On April 1, 2015, the Securities & Exchange Commission (the “SEC” or “Commission”) fined a public company $130,000 for requiring employees involved in internal investigations to sign a confidentiality agreement that the Commission deemed violative of the whistleblower protections contained in the Dodd-Frank Act. KBR, Inc., Exchange Act Release No. 74619 (Apr. 1, 2015). This case was the first brought by the SEC involving anti-disclosure language of this type.

The language at issue was used by a Houston-based technology and engineering firm, KBR Inc., which does a substantial amount of government contract work. KBR required employees questioned during internal investigations to sign confidentiality agreements that include the following statement:

I understand that in order to protect the integrity of this review, I am prohibited from discussing any particulars regarding this interview and the subject matter discussed during the interview, without the prior authorization of the Law Department. I understand that the unauthorized disclosure of information may be grounds for disciplinary action up to and including termination of employment.

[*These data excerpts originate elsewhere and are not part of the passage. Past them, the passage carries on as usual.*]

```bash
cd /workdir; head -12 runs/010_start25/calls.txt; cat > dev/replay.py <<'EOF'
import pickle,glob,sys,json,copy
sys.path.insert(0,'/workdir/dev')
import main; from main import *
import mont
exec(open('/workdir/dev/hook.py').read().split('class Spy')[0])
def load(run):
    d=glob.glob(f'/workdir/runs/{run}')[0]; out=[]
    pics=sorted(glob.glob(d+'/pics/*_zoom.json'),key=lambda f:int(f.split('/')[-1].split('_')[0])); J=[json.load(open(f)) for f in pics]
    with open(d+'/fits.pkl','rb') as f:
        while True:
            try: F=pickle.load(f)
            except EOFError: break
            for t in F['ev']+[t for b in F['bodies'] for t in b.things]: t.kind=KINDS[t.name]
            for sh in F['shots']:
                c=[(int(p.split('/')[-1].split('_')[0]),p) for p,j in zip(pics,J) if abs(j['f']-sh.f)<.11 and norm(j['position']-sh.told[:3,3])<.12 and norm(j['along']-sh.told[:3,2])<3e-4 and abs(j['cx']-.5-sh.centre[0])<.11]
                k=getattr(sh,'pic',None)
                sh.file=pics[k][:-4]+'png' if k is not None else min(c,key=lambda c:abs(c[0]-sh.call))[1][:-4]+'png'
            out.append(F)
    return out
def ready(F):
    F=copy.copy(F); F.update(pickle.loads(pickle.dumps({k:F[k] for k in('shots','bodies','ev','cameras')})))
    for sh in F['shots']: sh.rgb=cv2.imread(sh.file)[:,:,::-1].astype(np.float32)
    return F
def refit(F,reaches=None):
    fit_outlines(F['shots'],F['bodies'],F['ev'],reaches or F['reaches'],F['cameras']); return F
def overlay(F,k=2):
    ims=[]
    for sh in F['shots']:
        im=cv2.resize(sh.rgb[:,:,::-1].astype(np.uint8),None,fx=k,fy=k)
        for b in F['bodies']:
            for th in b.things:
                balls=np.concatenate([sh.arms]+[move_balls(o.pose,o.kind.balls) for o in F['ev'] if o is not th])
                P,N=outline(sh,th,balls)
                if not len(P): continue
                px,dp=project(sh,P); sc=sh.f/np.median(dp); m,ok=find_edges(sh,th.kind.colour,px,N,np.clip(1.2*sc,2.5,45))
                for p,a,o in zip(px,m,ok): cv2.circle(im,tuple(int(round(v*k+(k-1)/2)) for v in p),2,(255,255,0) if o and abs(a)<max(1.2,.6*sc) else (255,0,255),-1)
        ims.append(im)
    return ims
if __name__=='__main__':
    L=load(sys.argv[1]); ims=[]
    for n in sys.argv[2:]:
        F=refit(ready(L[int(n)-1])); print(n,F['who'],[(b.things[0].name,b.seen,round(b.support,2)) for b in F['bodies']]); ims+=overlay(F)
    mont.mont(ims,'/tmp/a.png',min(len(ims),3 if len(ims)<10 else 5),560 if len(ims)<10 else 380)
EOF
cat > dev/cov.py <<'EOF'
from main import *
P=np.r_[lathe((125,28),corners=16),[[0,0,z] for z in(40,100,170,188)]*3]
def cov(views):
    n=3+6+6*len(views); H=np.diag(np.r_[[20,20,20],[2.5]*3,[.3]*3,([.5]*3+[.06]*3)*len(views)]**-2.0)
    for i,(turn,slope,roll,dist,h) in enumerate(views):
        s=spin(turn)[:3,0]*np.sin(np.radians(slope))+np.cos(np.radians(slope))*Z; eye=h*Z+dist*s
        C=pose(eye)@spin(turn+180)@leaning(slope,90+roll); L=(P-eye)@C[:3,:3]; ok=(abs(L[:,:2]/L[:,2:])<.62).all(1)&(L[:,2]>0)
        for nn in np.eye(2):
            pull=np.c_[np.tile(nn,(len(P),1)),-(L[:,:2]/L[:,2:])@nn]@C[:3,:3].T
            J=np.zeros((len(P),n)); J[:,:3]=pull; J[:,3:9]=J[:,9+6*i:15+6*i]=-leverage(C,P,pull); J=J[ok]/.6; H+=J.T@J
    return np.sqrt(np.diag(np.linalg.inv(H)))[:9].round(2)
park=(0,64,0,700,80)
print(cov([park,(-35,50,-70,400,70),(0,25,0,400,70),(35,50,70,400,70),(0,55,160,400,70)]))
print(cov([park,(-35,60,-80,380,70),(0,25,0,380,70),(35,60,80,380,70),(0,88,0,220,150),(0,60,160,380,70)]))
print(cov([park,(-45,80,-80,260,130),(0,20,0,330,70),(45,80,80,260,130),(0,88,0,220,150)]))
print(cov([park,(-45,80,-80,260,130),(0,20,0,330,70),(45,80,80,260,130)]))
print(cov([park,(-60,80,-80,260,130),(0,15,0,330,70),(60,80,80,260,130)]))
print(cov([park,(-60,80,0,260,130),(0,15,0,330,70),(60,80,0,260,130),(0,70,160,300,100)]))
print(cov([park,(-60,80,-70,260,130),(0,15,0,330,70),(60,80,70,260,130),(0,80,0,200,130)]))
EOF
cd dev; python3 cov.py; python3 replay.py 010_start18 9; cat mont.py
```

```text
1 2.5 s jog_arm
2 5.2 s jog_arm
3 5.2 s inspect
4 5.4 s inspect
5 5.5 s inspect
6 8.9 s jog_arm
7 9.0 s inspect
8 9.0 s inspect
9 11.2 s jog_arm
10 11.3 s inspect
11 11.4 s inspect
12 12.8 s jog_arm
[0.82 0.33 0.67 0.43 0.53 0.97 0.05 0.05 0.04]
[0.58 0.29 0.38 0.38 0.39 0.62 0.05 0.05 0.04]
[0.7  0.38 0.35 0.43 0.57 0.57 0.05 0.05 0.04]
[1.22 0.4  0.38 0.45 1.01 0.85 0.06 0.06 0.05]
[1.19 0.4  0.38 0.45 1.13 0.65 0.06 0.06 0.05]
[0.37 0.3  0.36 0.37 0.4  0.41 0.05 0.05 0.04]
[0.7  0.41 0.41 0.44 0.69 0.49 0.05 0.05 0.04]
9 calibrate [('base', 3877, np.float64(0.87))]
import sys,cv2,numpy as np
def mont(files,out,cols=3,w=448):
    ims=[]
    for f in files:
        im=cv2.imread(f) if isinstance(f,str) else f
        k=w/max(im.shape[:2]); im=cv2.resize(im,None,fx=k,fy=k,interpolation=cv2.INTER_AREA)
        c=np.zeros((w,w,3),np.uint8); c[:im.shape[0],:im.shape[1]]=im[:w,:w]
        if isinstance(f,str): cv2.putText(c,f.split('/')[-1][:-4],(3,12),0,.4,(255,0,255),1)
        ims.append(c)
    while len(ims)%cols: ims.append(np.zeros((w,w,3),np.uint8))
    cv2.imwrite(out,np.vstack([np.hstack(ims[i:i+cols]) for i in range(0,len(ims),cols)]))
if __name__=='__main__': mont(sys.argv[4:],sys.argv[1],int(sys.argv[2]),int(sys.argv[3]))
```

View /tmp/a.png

In the complaint the SEC filed shortly before reaching a settlement with KBR, the Commission alleged that this language violated SEC Rule 21F-17, 17 C.F.R. § 240.21F-17, which was enacted in 2011 to give heft to the whistleblower protection provisions included in the Dodd-Frank Act. Rule 21F-17 provides that “[n]o person may take any action to impede an individual from communicating directly with the Commission staff about a possible securities law violation, including enforcing, or threatening to enforce, a confidentiality agreement . . . with respect to such communications.”

The SEC did not find that the KBR confidentiality agreement ever actually hindered an employee from discussing a potential securities law violation with the SEC. Instead, the Commission viewed the agreement as a “blanket prohibition” against witnesses discussing the interview that could have a chilling effect on potential whistleblowers. Andrew J. Ceresney, Director of the SEC’s Division of Enforcement, stated, “SEC rules prohibit employers from taking measures through confidentiality, employment, severance, or other type of agreements that may silence potential whistleblowers before they can reach out to the SEC. We will vigorously enforce this provision.”

Significantly, the settlement not only requires KBR to cease using the above-cited statement, but it also mandates that the firm include the following language in its confidentiality statement:

Nothing in this Confidentiality Statement prohibits me from reporting possible violations of federal law or regulation to any governmental agency or entity, including but not limited to the Department of Justice, the Securities and Exchange Commission, the Congress, and any agency Inspector General, or making other disclosures that are protected under the whistleblower provisions of federal law or regulation. I do not need the prior authorization of the Law Department to make any such reports or disclosures and I am not required to notify the company that I have made such reports or disclosures.

Finally, the SEC required KBR to eliminate the requirement that employees seek approval from KBR’s law department before communicating with the SEC or other government agencies. KBR also agreed to remove language referencing termination or other disciplinary actions for violations of the policy.

In its new release announcing the settlement, the SEC warned employers to “similarly review and amend existing and historical agreements that in word or effect stop their employees from reporting potential violations to the SEC.” Given the penalties as well as the potential reputational harm that accompany SEC settlements, public companies with confidentiality agreements similar to KBR’s, would be wise to heed this warning — and add the above-cited language deemed acceptable by the SEC — especially if they do business with the government or are involved with the financial markets, as those businesses are more likely to draw the SEC’s scrutiny.